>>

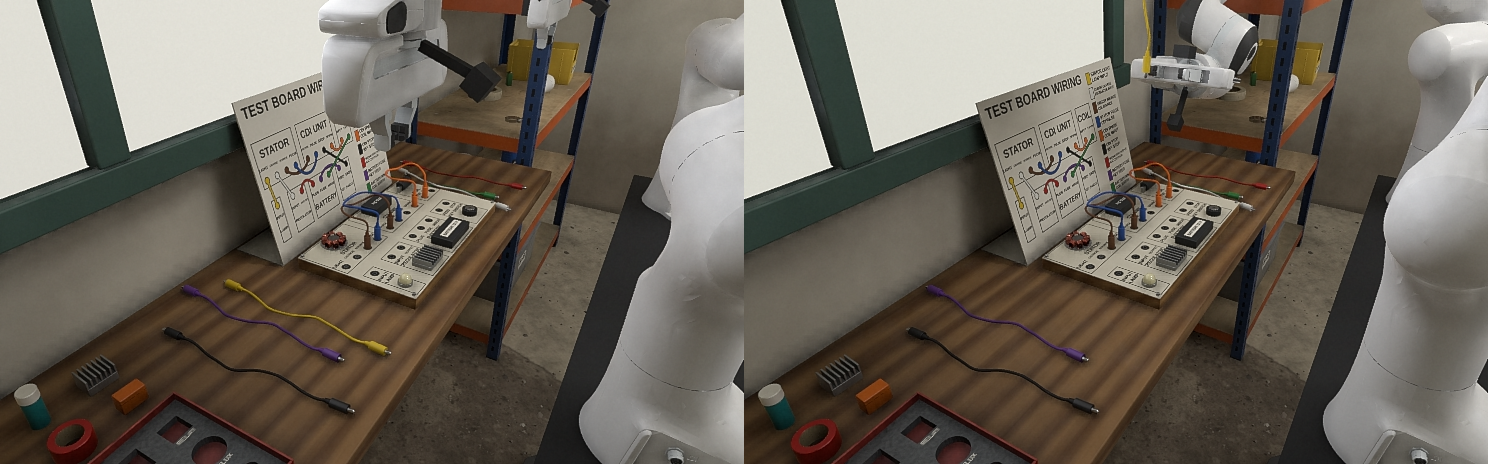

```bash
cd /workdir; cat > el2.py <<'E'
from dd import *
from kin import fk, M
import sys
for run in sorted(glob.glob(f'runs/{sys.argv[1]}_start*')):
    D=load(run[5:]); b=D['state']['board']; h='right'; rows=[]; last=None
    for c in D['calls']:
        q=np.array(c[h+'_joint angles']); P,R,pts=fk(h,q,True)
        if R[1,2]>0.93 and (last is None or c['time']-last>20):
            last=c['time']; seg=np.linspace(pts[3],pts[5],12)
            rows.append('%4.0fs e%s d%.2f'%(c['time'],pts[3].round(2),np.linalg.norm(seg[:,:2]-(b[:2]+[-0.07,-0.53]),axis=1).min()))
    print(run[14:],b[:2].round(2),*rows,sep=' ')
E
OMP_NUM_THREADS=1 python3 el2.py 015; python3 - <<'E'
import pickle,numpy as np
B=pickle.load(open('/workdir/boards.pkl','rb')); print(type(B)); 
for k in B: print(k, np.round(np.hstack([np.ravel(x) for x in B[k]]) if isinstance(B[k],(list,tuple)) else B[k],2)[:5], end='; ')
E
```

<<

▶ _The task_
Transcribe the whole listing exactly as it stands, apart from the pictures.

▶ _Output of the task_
```bash
cd /workdir; cat > el2.py <<'E'
from dd import *
from kin import fk, M
import sys
for run in sorted(glob.glob(f'runs/{sys.argv[1]}_start*')):
    D=load(run[5:]); b=D['state']['board']; h='right'; rows=[]; last=None
    for c in D['calls']:
        q=np.array(c[h+'_joint angles']); P,R,pts=fk(h,q,True)
        if R[1,2]>0.93 and (last is None or c['time']-last>20):
            last=c['time']; seg=np.linspace(pts[3],pts[5],12)
            rows.append('%4.0fs e%s d%.2f'%(c['time'],pts[3].round(2),np.linalg.norm(seg[:,:2]-(b[:2]+[-0.07,-0.53]),axis=1).min()))
    print(run[14:],b[:2].round(2),*rows,sep=' ')
E
OMP_NUM_THREADS=1 python3 el2.py 015; python3 - <<'E'
import pickle,numpy as np
B=pickle.load(open('/workdir/boards.pkl','rb')); print(type(B)); 
for k in B: print(k, np.round(np.hstack([np.ravel(x) for x in B[k]]) if isinstance(B[k],(list,tuple)) else B[k],2)[:5], end='; ')
E
```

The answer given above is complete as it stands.